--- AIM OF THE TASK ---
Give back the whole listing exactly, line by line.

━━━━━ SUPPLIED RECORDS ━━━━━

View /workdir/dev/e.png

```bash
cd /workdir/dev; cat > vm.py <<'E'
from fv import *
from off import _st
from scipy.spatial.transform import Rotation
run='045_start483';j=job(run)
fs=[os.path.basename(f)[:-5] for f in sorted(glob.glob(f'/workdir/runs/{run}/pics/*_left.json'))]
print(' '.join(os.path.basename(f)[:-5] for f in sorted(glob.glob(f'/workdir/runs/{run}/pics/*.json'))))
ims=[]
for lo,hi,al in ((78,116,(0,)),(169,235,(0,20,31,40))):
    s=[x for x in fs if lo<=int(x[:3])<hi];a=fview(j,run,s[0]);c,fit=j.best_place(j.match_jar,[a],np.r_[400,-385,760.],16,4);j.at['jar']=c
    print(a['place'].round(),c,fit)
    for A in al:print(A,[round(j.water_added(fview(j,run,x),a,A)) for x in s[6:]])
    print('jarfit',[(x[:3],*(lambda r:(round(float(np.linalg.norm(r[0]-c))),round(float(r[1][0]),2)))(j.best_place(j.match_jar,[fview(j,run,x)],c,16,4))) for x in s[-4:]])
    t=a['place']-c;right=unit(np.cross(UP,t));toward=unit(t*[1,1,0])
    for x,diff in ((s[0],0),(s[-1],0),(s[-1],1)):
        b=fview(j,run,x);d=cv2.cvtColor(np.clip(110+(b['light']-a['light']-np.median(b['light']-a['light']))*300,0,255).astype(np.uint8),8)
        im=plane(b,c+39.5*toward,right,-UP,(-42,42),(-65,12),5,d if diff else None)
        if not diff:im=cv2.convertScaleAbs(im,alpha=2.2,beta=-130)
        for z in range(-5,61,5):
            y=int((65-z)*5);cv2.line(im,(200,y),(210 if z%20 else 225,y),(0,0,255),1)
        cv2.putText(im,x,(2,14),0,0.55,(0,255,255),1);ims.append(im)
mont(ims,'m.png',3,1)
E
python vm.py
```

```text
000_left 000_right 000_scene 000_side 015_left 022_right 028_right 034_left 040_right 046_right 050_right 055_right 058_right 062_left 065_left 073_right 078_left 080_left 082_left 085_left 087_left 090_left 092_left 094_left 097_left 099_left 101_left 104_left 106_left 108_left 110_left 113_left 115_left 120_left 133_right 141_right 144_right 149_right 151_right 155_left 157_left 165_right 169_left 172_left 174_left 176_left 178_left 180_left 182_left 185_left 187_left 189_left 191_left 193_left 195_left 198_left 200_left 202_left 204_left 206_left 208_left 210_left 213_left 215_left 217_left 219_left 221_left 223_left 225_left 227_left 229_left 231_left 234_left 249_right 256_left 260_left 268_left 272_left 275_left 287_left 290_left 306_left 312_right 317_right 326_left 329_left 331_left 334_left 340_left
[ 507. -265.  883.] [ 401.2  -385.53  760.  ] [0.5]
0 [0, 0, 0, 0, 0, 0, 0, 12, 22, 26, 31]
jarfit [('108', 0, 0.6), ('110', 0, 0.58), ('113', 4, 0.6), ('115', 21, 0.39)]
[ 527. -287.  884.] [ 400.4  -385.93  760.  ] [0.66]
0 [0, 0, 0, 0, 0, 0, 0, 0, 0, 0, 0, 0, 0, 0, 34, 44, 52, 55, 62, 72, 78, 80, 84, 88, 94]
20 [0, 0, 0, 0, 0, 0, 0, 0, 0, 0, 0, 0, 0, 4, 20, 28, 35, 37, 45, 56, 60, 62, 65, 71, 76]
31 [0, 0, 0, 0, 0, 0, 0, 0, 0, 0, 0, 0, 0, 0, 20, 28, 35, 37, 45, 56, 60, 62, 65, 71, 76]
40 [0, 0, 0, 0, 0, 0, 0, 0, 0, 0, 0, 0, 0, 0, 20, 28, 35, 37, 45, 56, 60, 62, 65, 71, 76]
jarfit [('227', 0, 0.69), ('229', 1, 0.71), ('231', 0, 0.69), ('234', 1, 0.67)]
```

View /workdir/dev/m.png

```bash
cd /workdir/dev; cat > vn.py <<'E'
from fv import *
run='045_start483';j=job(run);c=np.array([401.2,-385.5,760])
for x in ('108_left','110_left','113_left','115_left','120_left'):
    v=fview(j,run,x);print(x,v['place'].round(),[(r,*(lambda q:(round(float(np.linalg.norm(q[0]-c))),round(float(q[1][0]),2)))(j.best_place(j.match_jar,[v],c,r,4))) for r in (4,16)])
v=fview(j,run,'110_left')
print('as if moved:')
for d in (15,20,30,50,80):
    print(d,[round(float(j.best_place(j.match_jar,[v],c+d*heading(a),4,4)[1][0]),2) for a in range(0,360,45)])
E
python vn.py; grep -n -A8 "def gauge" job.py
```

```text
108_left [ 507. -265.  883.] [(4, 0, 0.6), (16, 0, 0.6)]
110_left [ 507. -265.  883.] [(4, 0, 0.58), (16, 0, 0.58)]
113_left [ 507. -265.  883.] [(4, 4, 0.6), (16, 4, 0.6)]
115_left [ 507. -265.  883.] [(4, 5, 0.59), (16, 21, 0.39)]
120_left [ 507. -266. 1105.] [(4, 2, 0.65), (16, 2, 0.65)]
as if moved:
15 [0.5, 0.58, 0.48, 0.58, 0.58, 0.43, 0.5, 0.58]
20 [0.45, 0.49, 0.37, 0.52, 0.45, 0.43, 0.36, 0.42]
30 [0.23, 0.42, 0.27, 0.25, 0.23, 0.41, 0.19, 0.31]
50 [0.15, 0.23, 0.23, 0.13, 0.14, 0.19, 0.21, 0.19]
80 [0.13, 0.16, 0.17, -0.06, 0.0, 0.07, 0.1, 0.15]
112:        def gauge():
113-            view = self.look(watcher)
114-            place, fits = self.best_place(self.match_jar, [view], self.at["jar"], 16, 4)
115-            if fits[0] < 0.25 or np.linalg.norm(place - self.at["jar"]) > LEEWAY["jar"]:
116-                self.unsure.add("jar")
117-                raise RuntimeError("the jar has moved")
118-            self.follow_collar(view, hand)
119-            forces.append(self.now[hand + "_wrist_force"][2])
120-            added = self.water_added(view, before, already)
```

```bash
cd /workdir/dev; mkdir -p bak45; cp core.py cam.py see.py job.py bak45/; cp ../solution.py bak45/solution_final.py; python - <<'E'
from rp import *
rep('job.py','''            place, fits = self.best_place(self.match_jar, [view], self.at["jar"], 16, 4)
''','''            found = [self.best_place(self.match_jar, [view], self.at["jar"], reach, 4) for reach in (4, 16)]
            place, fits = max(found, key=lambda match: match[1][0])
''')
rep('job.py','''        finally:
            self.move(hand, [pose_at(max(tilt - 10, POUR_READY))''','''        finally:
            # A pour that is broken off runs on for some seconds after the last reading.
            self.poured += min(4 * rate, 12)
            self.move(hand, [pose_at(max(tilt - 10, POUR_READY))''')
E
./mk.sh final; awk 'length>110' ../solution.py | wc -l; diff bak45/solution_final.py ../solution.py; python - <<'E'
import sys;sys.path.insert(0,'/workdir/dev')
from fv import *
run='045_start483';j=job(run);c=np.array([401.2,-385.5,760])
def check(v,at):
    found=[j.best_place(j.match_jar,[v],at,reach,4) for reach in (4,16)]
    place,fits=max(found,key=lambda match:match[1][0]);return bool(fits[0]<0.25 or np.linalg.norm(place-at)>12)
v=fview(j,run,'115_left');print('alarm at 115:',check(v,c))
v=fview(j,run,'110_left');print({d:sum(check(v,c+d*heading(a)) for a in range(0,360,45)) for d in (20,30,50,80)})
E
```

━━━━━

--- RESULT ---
View /workdir/dev/e.png

```bash
cd /workdir/dev; cat > vm.py <<'E'
from fv import *
from off import _st
from scipy.spatial.transform import Rotation
run='045_start483';j=job(run)
fs=[os.path.basename(f)[:-5] for f in sorted(glob.glob(f'/workdir/runs/{run}/pics/*_left.json'))]
print(' '.join(os.path.basename(f)[:-5] for f in sorted(glob.glob(f'/workdir/runs/{run}/pics/*.json'))))
ims=[]
for lo,hi,al in ((78,116,(0,)),(169,235,(0,20,31,40))):
    s=[x for x in fs if lo<=int(x[:3])<hi];a=fview(j,run,s[0]);c,fit=j.best_place(j.match_jar,[a],np.r_[400,-385,760.],16,4);j.at['jar']=c
    print(a['place'].round(),c,fit)
    for A in al:print(A,[round(j.water_added(fview(j,run,x),a,A)) for x in s[6:]])
    print('jarfit',[(x[:3],*(lambda r:(round(float(np.linalg.norm(r[0]-c))),round(float(r[1][0]),2)))(j.best_place(j.match_jar,[fview(j,run,x)],c,16,4))) for x in s[-4:]])
    t=a['place']-c;right=unit(np.cross(UP,t));toward=unit(t*[1,1,0])
    for x,diff in ((s[0],0),(s[-1],0),(s[-1],1)):
        b=fview(j,run,x);d=cv2.cvtColor(np.clip(110+(b['light']-a['light']-np.median(b['light']-a['light']))*300,0,255).astype(np.uint8),8)
        im=plane(b,c+39.5*toward,right,-UP,(-42,42),(-65,12),5,d if diff else None)
        if not diff:im=cv2.convertScaleAbs(im,alpha=2.2,beta=-130)
        for z in range(-5,61,5):
            y=int((65-z)*5);cv2.line(im,(200,y),(210 if z%20 else 225,y),(0,0,255),1)
        cv2.putText(im,x,(2,14),0,0.55,(0,255,255),1);ims.append(im)
mont(ims,'m.png',3,1)
E
python vm.py
```

```text
000_left 000_right 000_scene 000_side 015_left 022_right 028_right 034_left 040_right 046_right 050_right 055_right 058_right 062_left 065_left 073_right 078_left 080_left 082_left 085_left 087_left 090_left 092_left 094_left 097_left 099_left 101_left 104_left 106_left 108_left 110_left 113_left 115_left 120_left 133_right 141_right 144_right 149_right 151_right 155_left 157_left 165_right 169_left 172_left 174_left 176_left 178_left 180_left 182_left 185_left 187_left 189_left 191_left 193_left 195_left 198_left 200_left 202_left 204_left 206_left 208_left 210_left 213_left 215_left 217_left 219_left 221_left 223_left 225_left 227_left 229_left 231_left 234_left 249_right 256_left 260_left 268_left 272_left 275_left 287_left 290_left 306_left 312_right 317_right 326_left 329_left 331_left 334_left 340_left
[ 507. -265.  883.] [ 401.2  -385.53  760.  ] [0.5]
0 [0, 0, 0, 0, 0, 0, 0, 12, 22, 26, 31]
jarfit [('108', 0, 0.6), ('110', 0, 0.58), ('113', 4, 0.6), ('115', 21, 0.39)]
[ 527. -287.  884.] [ 400.4  -385.93  760.  ] [0.66]
0 [0, 0, 0, 0, 0, 0, 0, 0, 0, 0, 0, 0, 0, 0, 34, 44, 52, 55, 62, 72, 78, 80, 84, 88, 94]
20 [0, 0, 0, 0, 0, 0, 0, 0, 0, 0, 0, 0, 0, 4, 20, 28, 35, 37, 45, 56, 60, 62, 65, 71, 76]
31 [0, 0, 0, 0, 0, 0, 0, 0, 0, 0, 0, 0, 0, 0, 20, 28, 35, 37, 45, 56, 60, 62, 65, 71, 76]
40 [0, 0, 0, 0, 0, 0, 0, 0, 0, 0, 0, 0, 0, 0, 20, 28, 35, 37, 45, 56, 60, 62, 65, 71, 76]
jarfit [('227', 0, 0.69), ('229', 1, 0.71), ('231', 0, 0.69), ('234', 1, 0.67)]
```

View /workdir/dev/m.png

```bash
cd /workdir/dev; cat > vn.py <<'E'
from fv import *
run='045_start483';j=job(run);c=np.array([401.2,-385.5,760])
for x in ('108_left','110_left','113_left','115_left','120_left'):
    v=fview(j,run,x);print(x,v['place'].round(),[(r,*(lambda q:(round(float(np.linalg.norm(q[0]-c))),round(float(q[1][0]),2)))(j.best_place(j.match_jar,[v],c,r,4))) for r in (4,16)])
v=fview(j,run,'110_left')
print('as if moved:')
for d in (15,20,30,50,80):
    print(d,[round(float(j.best_place(j.match_jar,[v],c+d*heading(a),4,4)[1][0]),2) for a in range(0,360,45)])
E
python vn.py; grep -n -A8 "def gauge" job.py
```

```text
108_left [ 507. -265.  883.] [(4, 0, 0.6), (16, 0, 0.6)]
110_left [ 507. -265.  883.] [(4, 0, 0.58), (16, 0, 0.58)]
113_left [ 507. -265.  883.] [(4, 4, 0.6), (16, 4, 0.6)]
115_left [ 507. -265.  883.] [(4, 5, 0.59), (16, 21, 0.39)]
120_left [ 507. -266. 1105.] [(4, 2, 0.65), (16, 2, 0.65)]
as if moved:
15 [0.5, 0.58, 0.48, 0.58, 0.58, 0.43, 0.5, 0.58]
20 [0.45, 0.49, 0.37, 0.52, 0.45, 0.43, 0.36, 0.42]
30 [0.23, 0.42, 0.27, 0.25, 0.23, 0.41, 0.19, 0.31]
50 [0.15, 0.23, 0.23, 0.13, 0.14, 0.19, 0.21, 0.19]
80 [0.13, 0.16, 0.17, -0.06, 0.0, 0.07, 0.1, 0.15]
112:        def gauge():
113-            view = self.look(watcher)
114-            place, fits = self.best_place(self.match_jar, [view], self.at["jar"], 16, 4)
115-            if fits[0] < 0.25 or np.linalg.norm(place - self.at["jar"]) > LEEWAY["jar"]:
116-                self.unsure.add("jar")
117-                raise RuntimeError("the jar has moved")
118-            self.follow_collar(view, hand)
119-            forces.append(self.now[hand + "_wrist_force"][2])
120-            added = self.water_added(view, before, already)
```

```bash
cd /workdir/dev; mkdir -p bak45; cp core.py cam.py see.py job.py bak45/; cp ../solution.py bak45/solution_final.py; python - <<'E'
from rp import *
rep('job.py','''            place, fits = self.best_place(self.match_jar, [view], self.at["jar"], 16, 4)
''','''            found = [self.best_place(self.match_jar, [view], self.at["jar"], reach, 4) for reach in (4, 16)]
            place, fits = max(found, key=lambda match: match[1][0])
''')
rep('job.py','''        finally:
            self.move(hand, [pose_at(max(tilt - 10, POUR_READY))''','''        finally:
            # A pour that is broken off runs on for some seconds after the last reading.
            self.poured += min(4 * rate, 12)
            self.move(hand, [pose_at(max(tilt - 10, POUR_READY))''')
E
./mk.sh final; awk 'length>110' ../solution.py | wc -l; diff bak45/solution_final.py ../solution.py; python - <<'E'
import sys;sys.path.insert(0,'/workdir/dev')
from fv import *
run='045_start483';j=job(run);c=np.array([401.2,-385.5,760])
def check(v,at):
    found=[j.best_place(j.match_jar,[v],at,reach,4) for reach in (4,16)]
    place,fits=max(found,key=lambda match:match[1][0]);return bool(fits[0]<0.25 or np.linalg.norm(place-at)>12)
v=fview(j,run,'115_left');print('alarm at 115:',check(v,c))
v=fview(j,run,'110_left');print({d:sum(check(v,c+d*heading(a)) for a in range(0,360,45)) for d in (20,30,50,80)})
E
```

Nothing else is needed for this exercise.